Understanding what’s permitted in your environment and being able to survey your environment for what’s actually installed is critical. When you find unpermitted software installed, response actions will depend on organization-specific security policies.

Detection opportunities

We’ve written two blogs covering the potential dangers of RMM tool abuse. The latter (listed below) contains detailed detection guidance for a number of the tools mentioned here, including NetSupport Manager, Remote Utilities, ScreenConnect, and Anydesk. That logic can likely be abstracted and applied to other RMMs as well.
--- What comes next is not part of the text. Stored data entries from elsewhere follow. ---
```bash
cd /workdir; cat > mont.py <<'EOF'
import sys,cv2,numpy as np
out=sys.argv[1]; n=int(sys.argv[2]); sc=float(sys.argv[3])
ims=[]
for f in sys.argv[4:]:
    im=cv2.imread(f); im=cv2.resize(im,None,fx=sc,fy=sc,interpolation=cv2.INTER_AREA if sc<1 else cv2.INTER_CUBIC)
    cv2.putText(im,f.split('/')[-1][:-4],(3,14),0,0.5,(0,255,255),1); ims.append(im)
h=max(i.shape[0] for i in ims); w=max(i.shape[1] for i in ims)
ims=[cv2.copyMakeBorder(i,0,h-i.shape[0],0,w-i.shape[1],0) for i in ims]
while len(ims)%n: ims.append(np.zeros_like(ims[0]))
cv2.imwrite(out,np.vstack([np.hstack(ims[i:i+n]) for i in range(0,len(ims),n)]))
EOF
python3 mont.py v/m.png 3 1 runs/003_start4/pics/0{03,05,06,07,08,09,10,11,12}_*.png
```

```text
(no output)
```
The following are detection opportunities for RMM tools we’ve detected but haven’t previously shared:

Remcos

This pseudo-detector identifies file modifications commonly associated with Remcos.

file_name == (‘logs.dat')

&&

file_path == (‘\remcos’ || ‘\screenshots’ || ‘\micrecords’)

Atera

Look for process executions where the internal name for the process is ateraagent and the command line includes an external or otherwise unusual email address.

Testing

Start testing your defenses against RMM tools using Atomic Red Team—an open source testing framework of small, highly portable detection tests mapped to MITRE ATT&CK.

Getting started

Attempting to download any of these utilities on a random endpoint within your environment and launching them will be the most efficient way to test existing controls. To that point, Atomic Red Team has numerous relevant tests mapped to T1219: Remote Access Software. In most environments, these should be sufficient to generate a useful signal for defenders.

Review and repeat

Now that you have executed one or several common tests and checked for the expected results, it’s useful to answer some immediate questions:

  • Were any of your actions detected?
  • Were any of your actions blocked or prevented?
  • Were your actions visible in logs or other defensive telemetry?

Repeat this process, performing additional tests related to this technique. You can also create and contribute tests of your own.